What can you do with an RC2014 (+ BusRaider)? Part 1

To mark the culmination of a lot of work on the BusRaider (retro computer display and debug board), I’ve started a series of short(ish) posts to answer the question: “What can you do with an RC2014” (a question asked on the RC2014 forum). The twist though is that my answers make the assumption that you have a BusRaider too 🙂

This is the first post and concerns the use of BusRaider as a tool for assisting in the development of other RC2014 hardware. It makes use of the BusRaider’s ability to drive the RC2014 bus in “Bus Master” mode. This is generally used for grabbing the display contents (when emulating a retro computer that had a memory-mapped display) and for grabbing the RAM contents during debugging. But the capability also allows the BusRaider to access the bus for other purposes and I’m going to document this capability for use in developing add-on hardware for the RC2014.

Developing RC2014 Hardware

When developing a new piece of hardware for a target computer it is desirable to put the board through its paces using some test programs. Normally these would execute on the target processor and would exercise the logic on the board. BusRaider provides an alternative for some simple tests by allowing a script in a high-level language on a separate computer to exercise the board’s functions.

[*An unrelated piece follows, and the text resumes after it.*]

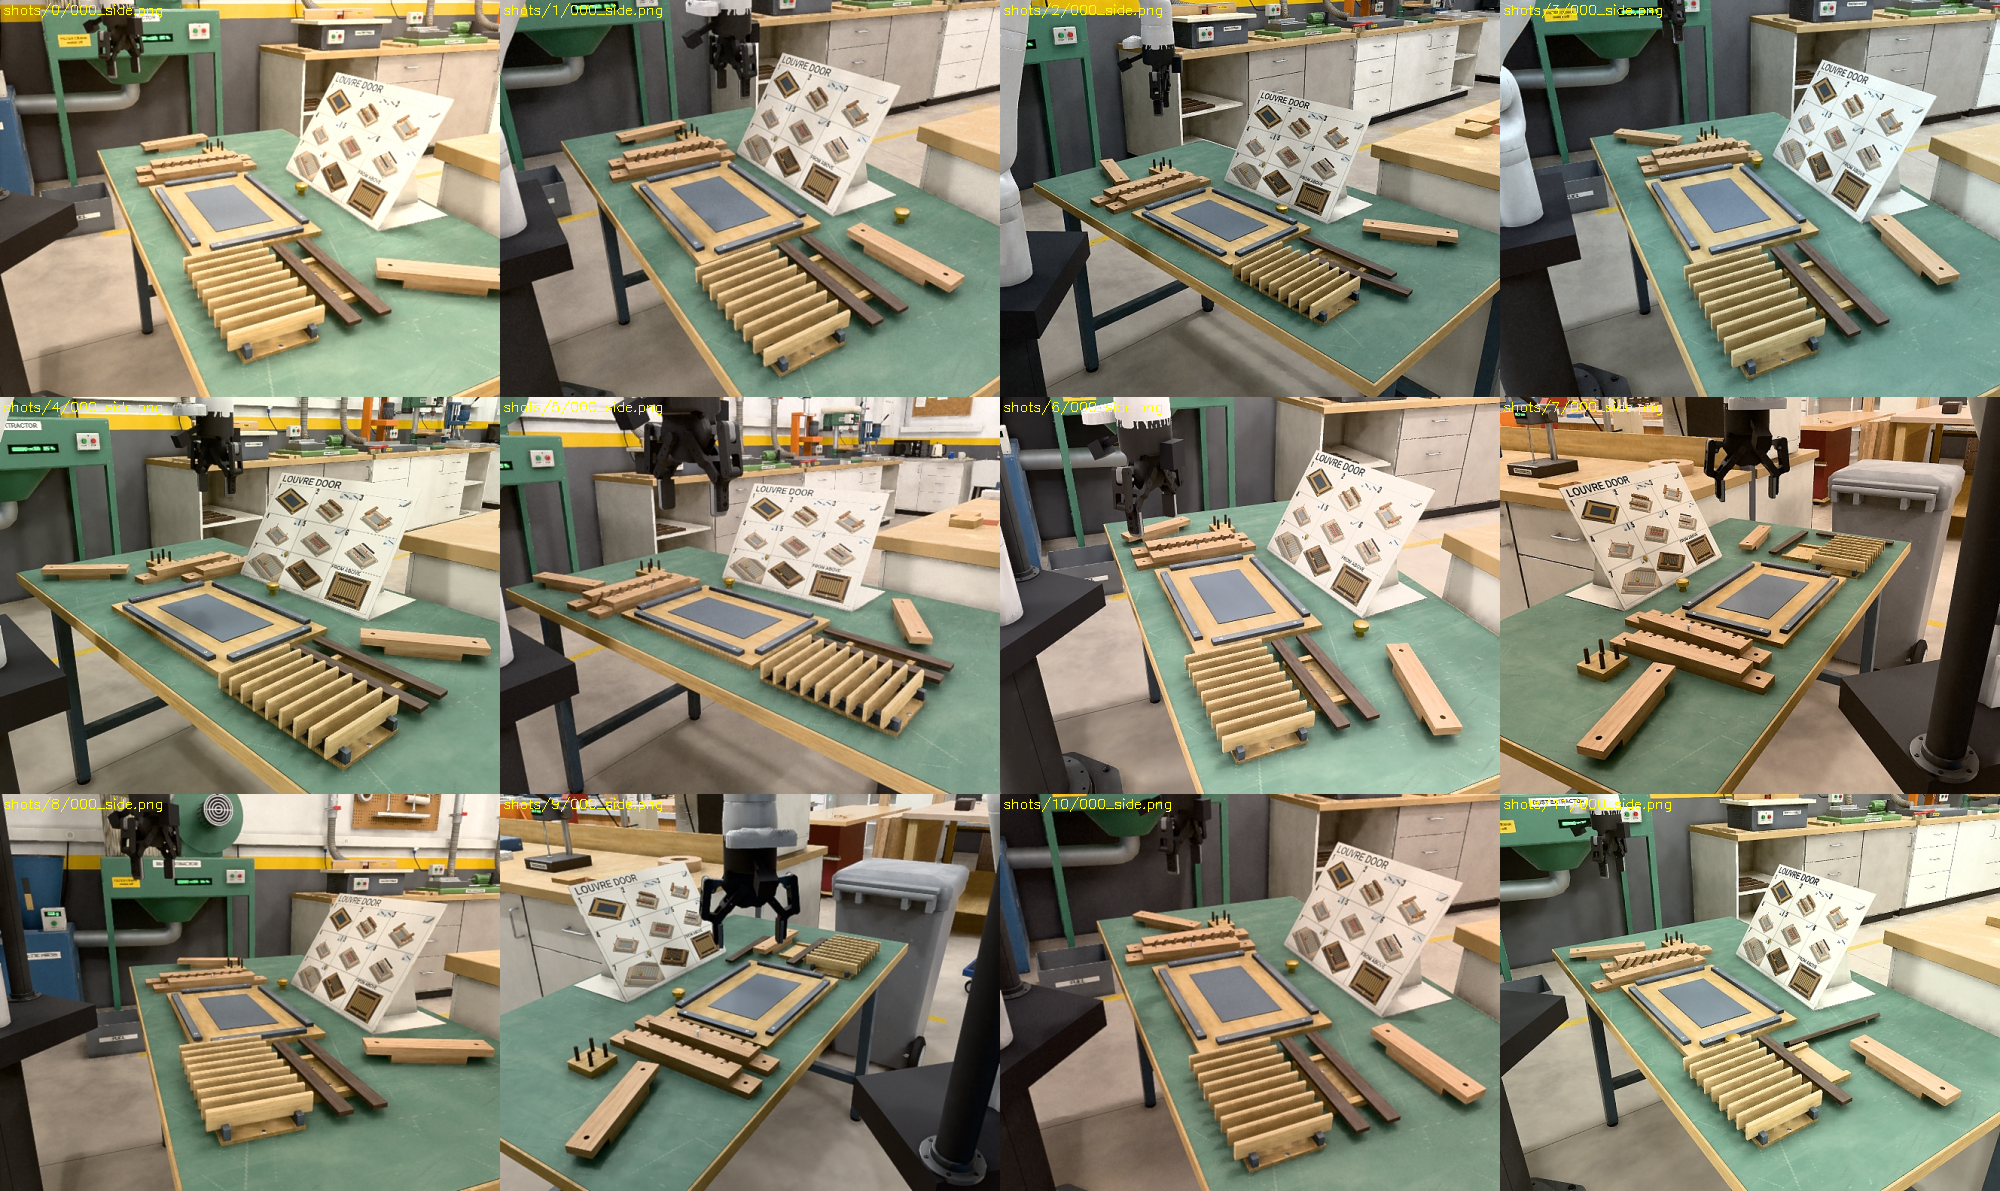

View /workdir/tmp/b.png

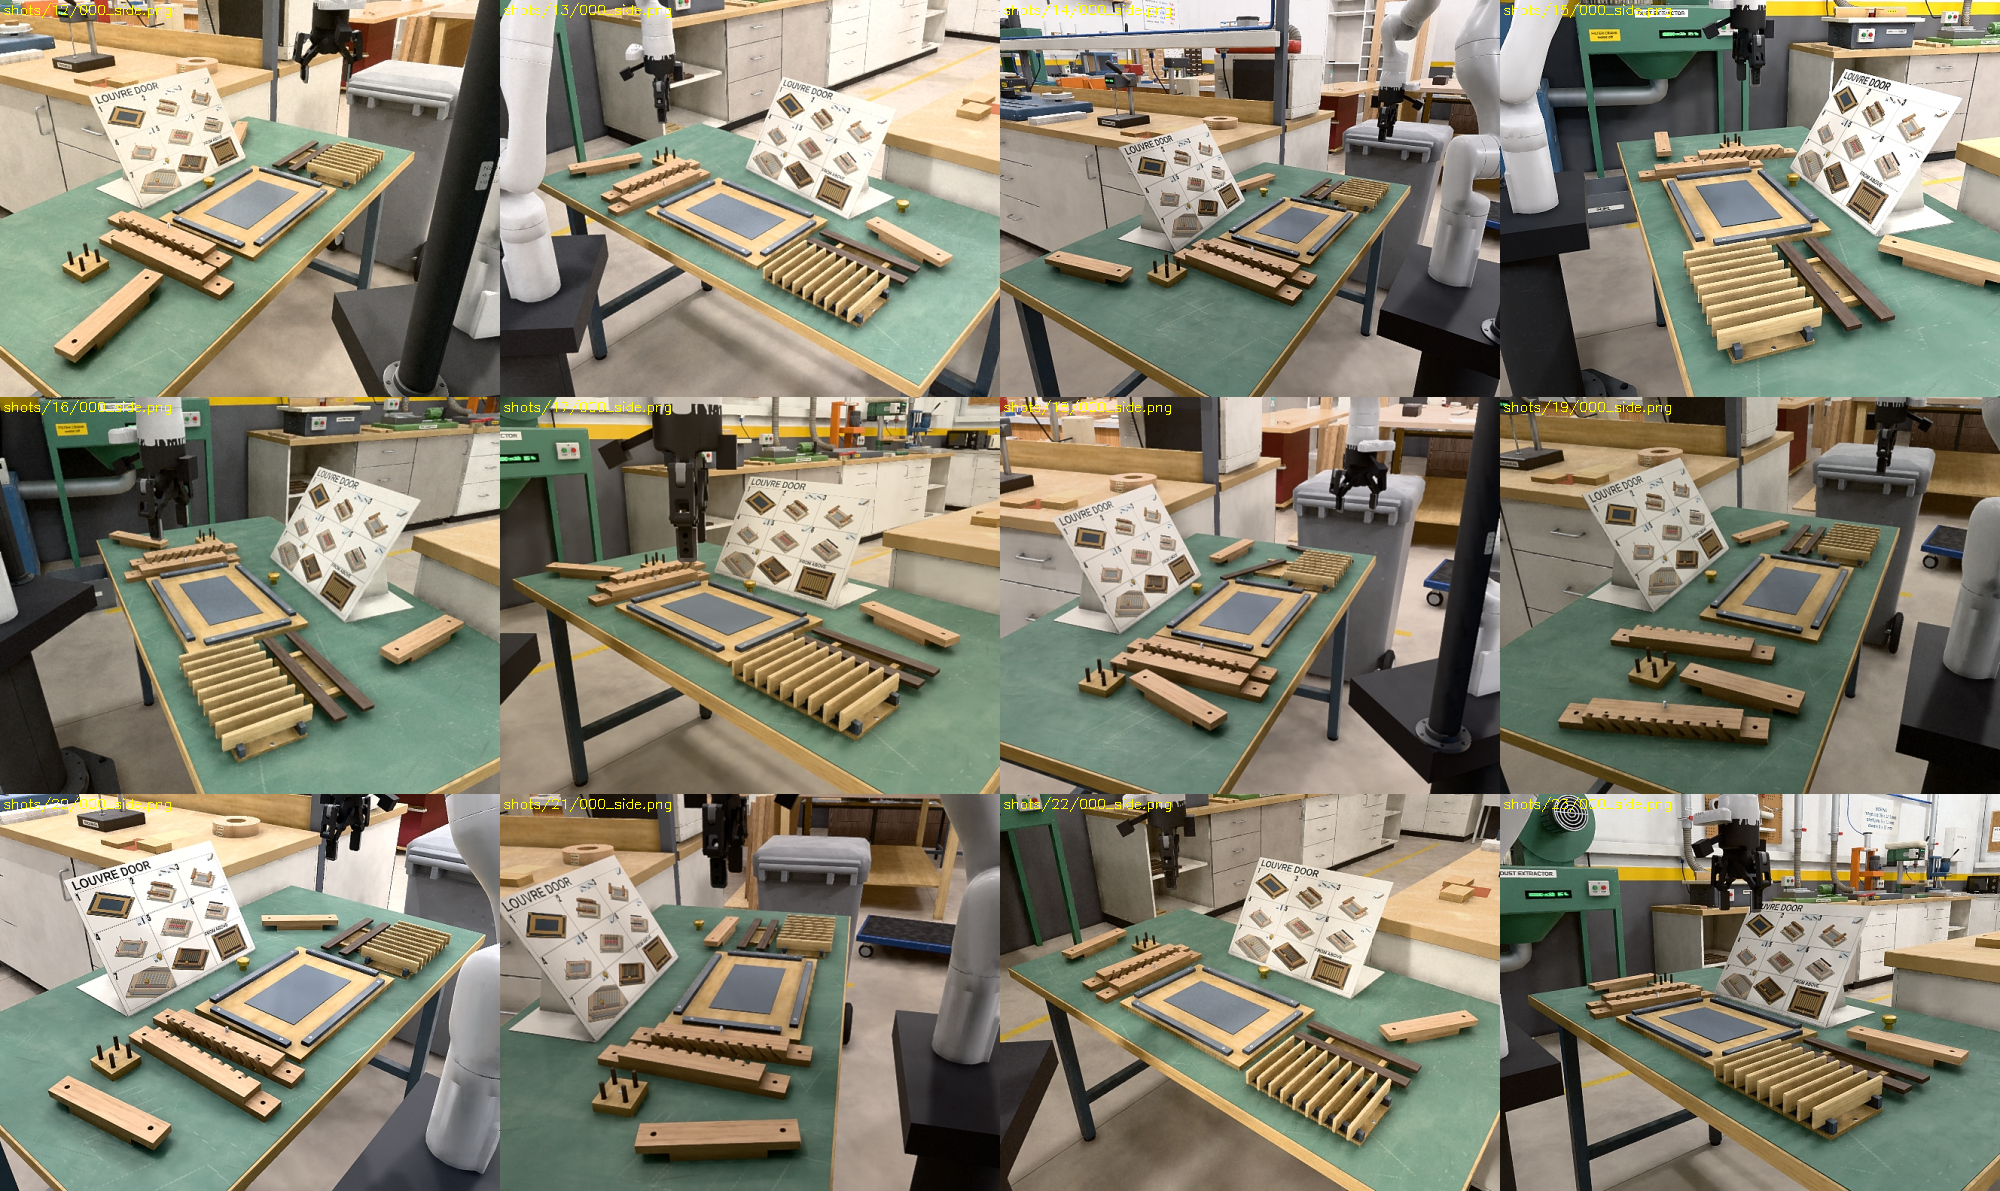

To demonstrate how this is done I’m using a variant of Spencer’s 512KRAM+512KROM board that I’m working on which has additional support for paging using the PAGE (RST2) line on the RC2014 PRO bus. This board isn’t yet released as the current version has known issues – which we are about to resolve using the BusRaider’s super-powers! I will publish all the details on the board when I have a working version. In normal use (if the PAGE line is inactive/pulled-up) the board should be a drop-in replacement for Spencer’s board  – BUT it isn’t working so here goes fixing it.

Firstly we need to establish how to communicate with the BusRaider. This is most simply done over WiFi and using the BusRaider REST API which is the same API that the BusRaider’s Web UI uses. Using this API can be as simple as typing the API command into a browser window. For instance, to disable the regular BusRaider bus control you could use the command directly in your browser’s address bar:

Where: busraiderapiaddr is the IP Address of your BusRaider (see the manual for details of getting the BusRaider onto WiFi and finding the IP Address).

This should elicit a response like this:

The important part here is the “err”:”ok” which indicates the command completed successfully. The additional information isn’t relevant right now but is explained later on.

Using the API from Python

Instead of typing each API command into a browser’s address bar it would be good to setup a script to do this for us. Python is a suitably simple scripting language and we can use the Requests module to allow Python to make http requests. To install requests just use:

It is best to use Python 3 and on some computers with both Python 2 and Python3 installed you can use pip3 in place of pip to ensure you use the right package manager.

I have added a number of useful API commands which we can use for this kind of hardware debugging:

  • rawBusControlOn / rawBusControlOff
  • rawBusWaitDisable / rawBusWaitClear
  • rawBusTake / rawBusRelease
  • rawBusClockEnable / rawBusClockDisable
  • rawBusSetAddress / rawBusSetData
  • rawBusSetLine
  • rawBusGetData

Using these commands allows reasonably complete control over the Z80 bus and allows exercising of hardware. An example is this:

Note that all the values used for address and data are hexadecimal values (without any prefix) and make sure you set your IP address for these examples to work.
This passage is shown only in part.